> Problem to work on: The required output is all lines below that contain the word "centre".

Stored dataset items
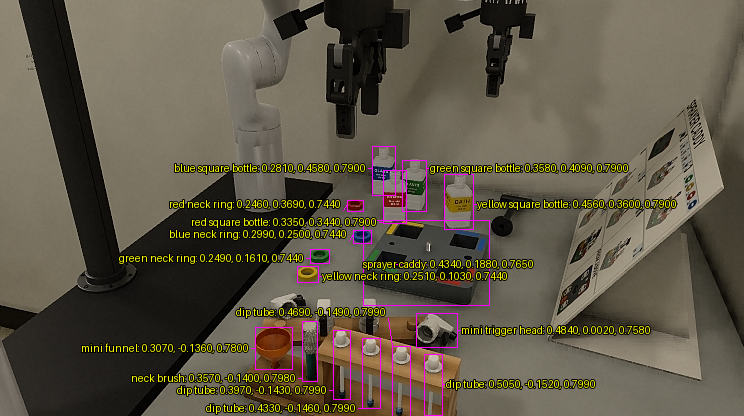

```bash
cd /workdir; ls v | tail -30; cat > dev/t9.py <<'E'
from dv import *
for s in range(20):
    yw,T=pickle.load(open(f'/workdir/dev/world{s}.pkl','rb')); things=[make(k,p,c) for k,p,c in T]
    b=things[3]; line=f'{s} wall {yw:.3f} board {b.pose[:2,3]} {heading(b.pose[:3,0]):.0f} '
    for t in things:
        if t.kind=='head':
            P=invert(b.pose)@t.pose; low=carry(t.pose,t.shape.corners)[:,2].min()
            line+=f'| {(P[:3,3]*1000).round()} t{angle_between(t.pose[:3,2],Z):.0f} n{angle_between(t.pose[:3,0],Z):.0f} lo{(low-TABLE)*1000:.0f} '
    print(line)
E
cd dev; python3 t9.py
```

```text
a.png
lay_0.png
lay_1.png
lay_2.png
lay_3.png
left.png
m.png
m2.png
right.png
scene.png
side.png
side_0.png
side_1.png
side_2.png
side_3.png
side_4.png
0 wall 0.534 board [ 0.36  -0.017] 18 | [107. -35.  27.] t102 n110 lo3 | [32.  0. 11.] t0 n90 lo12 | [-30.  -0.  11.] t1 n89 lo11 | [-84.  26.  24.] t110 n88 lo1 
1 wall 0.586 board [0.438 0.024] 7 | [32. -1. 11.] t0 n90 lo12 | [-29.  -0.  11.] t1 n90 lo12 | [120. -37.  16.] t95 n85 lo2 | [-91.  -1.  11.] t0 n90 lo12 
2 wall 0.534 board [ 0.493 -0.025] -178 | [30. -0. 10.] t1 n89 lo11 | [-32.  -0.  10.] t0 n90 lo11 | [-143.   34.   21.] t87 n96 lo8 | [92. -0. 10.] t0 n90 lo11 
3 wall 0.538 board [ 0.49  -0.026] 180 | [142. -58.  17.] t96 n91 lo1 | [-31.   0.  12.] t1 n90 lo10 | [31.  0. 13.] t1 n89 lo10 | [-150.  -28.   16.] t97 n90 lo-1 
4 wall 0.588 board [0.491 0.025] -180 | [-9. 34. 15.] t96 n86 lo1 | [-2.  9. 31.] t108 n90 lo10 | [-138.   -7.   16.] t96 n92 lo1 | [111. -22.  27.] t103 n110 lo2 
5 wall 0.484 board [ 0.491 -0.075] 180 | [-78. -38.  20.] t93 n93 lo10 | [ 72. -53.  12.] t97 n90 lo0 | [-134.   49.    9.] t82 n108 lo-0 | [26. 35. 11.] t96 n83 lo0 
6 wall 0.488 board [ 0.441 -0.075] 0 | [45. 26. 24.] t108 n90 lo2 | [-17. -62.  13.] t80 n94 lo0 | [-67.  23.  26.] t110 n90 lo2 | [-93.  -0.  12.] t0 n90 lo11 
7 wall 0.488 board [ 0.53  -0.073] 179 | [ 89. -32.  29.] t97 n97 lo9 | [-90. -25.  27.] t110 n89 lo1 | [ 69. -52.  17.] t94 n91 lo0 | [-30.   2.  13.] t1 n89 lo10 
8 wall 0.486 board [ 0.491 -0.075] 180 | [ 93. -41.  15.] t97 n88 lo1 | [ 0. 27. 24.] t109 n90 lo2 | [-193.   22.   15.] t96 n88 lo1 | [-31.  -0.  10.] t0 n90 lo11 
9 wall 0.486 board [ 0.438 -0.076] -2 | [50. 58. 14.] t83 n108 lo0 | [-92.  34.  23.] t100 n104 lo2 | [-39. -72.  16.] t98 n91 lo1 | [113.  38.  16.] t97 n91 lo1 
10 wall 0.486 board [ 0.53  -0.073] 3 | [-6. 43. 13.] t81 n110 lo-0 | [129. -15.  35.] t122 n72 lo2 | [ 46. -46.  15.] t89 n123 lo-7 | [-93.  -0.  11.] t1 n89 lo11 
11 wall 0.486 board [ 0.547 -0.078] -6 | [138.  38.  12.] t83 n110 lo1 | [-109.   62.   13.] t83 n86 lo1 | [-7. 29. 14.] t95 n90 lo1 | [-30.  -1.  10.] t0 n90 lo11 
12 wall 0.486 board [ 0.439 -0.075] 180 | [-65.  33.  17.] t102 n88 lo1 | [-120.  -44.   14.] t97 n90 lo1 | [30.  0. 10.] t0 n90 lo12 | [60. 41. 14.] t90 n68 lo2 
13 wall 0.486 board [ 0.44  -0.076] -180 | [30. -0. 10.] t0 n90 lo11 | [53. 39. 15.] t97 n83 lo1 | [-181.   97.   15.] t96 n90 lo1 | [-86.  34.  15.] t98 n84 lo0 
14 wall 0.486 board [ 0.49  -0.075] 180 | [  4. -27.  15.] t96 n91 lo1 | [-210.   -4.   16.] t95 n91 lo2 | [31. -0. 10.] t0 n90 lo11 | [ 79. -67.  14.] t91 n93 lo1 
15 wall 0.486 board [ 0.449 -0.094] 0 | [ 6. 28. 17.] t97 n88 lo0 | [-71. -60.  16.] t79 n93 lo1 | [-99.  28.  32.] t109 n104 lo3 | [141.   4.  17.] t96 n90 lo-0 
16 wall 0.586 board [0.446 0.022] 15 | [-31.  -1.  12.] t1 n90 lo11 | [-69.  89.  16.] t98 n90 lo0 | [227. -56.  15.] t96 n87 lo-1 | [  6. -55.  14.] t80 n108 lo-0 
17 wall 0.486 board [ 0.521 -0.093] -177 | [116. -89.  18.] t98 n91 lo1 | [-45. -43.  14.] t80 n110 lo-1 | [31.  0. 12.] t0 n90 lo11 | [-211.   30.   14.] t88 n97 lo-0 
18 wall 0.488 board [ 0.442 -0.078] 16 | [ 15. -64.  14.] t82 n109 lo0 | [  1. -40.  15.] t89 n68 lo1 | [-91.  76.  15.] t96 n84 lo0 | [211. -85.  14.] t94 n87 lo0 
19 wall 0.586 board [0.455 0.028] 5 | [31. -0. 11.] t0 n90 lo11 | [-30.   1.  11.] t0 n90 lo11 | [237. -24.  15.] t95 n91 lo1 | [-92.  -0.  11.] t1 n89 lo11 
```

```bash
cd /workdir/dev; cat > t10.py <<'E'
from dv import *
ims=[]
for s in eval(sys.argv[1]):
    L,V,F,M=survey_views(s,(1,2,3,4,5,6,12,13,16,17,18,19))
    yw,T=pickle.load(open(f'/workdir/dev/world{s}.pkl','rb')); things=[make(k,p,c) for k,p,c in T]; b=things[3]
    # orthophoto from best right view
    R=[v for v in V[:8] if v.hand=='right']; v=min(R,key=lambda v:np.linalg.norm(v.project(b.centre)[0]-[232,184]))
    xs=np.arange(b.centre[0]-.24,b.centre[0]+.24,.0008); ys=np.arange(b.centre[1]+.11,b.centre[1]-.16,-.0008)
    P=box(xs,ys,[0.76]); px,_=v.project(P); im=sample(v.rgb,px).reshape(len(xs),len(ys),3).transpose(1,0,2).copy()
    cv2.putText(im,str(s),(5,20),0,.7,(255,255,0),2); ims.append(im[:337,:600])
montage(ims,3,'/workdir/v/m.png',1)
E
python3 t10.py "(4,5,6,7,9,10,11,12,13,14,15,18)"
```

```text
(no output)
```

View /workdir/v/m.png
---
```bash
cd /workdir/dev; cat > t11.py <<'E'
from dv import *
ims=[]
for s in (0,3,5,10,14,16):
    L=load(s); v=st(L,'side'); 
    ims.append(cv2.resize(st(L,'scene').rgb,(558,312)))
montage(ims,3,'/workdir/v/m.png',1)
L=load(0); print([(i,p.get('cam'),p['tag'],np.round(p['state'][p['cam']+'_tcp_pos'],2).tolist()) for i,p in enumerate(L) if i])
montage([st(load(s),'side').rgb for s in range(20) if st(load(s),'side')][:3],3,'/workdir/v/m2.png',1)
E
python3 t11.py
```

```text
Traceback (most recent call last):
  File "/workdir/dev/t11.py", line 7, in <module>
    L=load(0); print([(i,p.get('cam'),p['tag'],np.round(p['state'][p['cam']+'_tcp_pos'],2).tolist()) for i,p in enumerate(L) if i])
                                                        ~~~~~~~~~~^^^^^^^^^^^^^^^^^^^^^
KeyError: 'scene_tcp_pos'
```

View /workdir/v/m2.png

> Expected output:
    R=[v for v in V[:8] if v.hand=='right']; v=min(R,key=lambda v:np.linalg.norm(v.project(b.centre)[0]-[232,184]))
    xs=np.arange(b.centre[0]-.24,b.centre[0]+.24,.0008); ys=np.arange(b.centre[1]+.11,b.centre[1]-.16,-.0008)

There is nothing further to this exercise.